In the example below, we attempt to identify a common problem: missing demand data. During what times of day and for what products are we missing critical data?

As a default, we might show the demand levels by hour in a bar chart. To differentiate products, we might add color. This gives a lot of information of our demand levels, but does knowing every value really answer our question? Also, the color adds confusion; most cultures assume green is a positive KPI and red a negative one; is product 5 any better than product 11?

Next, we will greatly simplify the visualization to only show a yes or no (using green and red) if demand data exists for the product during the hour: no more and no less than the question being asked. By actually taking away information, we get better insight!

Tufte and other visualization experts have many more tips and tricks that can help to edit your visualization to show and see the point more clearly.

Organizational Interaction

In this line of thought, visualization is all about the conversation and interaction it generates. This is the scenario that you may have experienced or requested yourself — “I want to be able to get hands-on with the visual. Double-click. Drill-down. Change the assumptions. What happens when…”. Technology is vastly helping to meet this visualization need, from commercial software like Tableau and Microsoft Power BI to applications built with open-source tools like R and D3.js.

Ever wanted to visualize how products flow through a system? Try a Sankey Diagram in D3’s Gallery.

Tired of seeing or creating the same basic dashboards for reporting business metrics? Check out the Tableau Public Gallery for design ideas and templates.

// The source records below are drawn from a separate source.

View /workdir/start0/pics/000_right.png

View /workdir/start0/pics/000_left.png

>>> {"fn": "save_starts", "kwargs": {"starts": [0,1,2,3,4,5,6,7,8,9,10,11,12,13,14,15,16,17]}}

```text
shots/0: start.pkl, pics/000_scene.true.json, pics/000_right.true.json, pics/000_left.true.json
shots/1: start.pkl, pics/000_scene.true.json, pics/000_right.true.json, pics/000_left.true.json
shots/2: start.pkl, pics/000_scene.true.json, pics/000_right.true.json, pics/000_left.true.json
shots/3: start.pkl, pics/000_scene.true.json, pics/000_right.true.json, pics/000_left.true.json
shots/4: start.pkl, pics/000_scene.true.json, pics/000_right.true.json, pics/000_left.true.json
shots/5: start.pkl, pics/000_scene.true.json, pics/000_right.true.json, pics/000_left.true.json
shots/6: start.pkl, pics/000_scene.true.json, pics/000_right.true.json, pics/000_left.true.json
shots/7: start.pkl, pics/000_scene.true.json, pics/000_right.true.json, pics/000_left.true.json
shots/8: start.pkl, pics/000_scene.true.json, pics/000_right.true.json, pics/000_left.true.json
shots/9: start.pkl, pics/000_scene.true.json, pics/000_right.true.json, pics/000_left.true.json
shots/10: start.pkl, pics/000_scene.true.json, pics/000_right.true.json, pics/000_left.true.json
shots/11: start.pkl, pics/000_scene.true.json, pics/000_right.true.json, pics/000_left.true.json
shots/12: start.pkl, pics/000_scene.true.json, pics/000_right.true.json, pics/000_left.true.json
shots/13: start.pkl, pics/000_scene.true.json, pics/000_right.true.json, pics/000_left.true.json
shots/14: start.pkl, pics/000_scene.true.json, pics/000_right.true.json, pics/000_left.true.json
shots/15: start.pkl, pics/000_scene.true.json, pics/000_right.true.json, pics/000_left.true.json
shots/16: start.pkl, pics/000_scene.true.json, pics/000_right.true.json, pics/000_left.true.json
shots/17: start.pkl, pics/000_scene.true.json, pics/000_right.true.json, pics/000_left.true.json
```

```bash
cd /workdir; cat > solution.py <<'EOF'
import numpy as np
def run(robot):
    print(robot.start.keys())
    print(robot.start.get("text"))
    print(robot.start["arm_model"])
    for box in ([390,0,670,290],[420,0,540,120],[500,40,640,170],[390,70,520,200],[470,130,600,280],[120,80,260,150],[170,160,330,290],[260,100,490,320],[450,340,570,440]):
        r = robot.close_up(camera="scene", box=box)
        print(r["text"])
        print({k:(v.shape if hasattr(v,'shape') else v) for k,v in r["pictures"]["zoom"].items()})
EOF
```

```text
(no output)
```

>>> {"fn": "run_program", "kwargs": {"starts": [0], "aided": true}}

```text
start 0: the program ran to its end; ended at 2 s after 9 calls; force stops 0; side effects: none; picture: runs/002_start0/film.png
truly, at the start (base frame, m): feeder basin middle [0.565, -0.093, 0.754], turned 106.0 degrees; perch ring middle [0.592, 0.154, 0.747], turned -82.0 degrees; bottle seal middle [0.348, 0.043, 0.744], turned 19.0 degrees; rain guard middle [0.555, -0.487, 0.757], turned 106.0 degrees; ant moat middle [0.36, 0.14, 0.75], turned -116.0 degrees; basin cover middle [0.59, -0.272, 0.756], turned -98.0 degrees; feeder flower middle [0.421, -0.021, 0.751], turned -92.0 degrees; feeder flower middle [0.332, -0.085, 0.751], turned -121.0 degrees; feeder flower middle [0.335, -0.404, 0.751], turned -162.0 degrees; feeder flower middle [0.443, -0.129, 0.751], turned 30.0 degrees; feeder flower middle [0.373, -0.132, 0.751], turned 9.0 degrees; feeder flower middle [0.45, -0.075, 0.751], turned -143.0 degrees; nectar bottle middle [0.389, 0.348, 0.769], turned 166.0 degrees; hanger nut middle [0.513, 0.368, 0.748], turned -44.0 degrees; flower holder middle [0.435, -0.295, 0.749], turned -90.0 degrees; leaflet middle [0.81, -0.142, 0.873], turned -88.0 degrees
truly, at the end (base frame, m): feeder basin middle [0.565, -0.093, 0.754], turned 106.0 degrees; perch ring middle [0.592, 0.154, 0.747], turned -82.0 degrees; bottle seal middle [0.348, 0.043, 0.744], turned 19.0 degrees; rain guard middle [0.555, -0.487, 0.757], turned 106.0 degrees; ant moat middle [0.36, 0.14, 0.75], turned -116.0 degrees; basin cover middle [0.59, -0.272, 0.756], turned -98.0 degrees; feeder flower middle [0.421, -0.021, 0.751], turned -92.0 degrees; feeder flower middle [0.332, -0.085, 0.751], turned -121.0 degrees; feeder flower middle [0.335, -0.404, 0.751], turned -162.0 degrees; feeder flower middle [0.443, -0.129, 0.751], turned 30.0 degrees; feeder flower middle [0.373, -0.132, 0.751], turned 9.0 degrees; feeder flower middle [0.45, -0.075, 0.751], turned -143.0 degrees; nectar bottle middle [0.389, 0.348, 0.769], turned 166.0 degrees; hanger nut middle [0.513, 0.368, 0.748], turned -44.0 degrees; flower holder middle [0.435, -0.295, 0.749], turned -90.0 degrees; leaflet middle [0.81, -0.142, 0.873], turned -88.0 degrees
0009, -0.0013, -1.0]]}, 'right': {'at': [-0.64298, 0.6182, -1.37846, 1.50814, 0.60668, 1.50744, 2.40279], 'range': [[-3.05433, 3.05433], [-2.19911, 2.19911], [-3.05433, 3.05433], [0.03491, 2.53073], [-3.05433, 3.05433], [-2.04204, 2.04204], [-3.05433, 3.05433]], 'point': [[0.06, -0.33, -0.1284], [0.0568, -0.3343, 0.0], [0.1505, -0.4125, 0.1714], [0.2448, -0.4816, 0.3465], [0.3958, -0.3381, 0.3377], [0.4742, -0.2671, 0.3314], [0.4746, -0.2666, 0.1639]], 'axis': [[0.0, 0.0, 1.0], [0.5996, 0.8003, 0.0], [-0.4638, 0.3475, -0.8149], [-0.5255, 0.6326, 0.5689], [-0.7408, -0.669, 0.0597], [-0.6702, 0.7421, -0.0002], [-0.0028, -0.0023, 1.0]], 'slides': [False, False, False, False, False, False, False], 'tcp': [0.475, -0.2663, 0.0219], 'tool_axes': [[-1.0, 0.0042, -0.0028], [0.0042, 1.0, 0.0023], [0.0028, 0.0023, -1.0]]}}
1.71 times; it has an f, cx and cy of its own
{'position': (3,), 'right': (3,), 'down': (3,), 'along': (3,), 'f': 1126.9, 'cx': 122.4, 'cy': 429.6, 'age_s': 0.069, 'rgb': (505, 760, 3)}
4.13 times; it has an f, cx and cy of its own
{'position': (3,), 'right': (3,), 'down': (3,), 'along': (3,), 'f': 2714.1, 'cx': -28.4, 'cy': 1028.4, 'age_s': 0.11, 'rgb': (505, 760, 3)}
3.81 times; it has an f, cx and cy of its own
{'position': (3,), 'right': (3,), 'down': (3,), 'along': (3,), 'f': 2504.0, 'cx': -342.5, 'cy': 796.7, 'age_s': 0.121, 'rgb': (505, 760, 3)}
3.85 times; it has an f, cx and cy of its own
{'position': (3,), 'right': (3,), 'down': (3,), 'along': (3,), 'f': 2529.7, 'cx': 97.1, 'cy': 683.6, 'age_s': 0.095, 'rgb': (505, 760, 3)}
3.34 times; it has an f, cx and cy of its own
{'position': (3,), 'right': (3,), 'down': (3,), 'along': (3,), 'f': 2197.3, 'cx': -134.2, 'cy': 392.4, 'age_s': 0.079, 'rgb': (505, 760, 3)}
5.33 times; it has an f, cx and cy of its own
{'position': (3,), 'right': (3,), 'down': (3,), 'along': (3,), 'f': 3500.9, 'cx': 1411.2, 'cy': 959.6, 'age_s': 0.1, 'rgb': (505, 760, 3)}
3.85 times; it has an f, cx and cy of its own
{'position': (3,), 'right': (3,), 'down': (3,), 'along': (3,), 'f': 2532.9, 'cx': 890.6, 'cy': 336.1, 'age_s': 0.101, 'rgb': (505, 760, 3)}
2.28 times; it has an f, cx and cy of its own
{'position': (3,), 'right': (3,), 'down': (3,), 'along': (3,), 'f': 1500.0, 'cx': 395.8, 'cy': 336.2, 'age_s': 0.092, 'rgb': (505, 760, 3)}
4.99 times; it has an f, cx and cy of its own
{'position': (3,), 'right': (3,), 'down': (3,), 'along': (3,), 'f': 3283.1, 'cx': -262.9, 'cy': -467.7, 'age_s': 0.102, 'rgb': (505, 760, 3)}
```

Finally, the open-source community is constantly contributing new ideas and new platforms for visualization. Articles like this one showing Uber and Lyft usage in San Francisco typically come with a link to the code base for the powerful visualizations the data scientist creates. With resources like these, the ability for a visualization to become highly customized for organizational interaction is growing ever more accessible.

The two approaches towards visualization perhaps each have their own use cases. Regardless, the unifying theme is that visuals are the one of the best tools an analyst can use to convert numbers to the appropriate interpretation and action. Rather than viewing it as an afterthought, thoughtful visualization — being deliberate — supports telling a strong analytics story.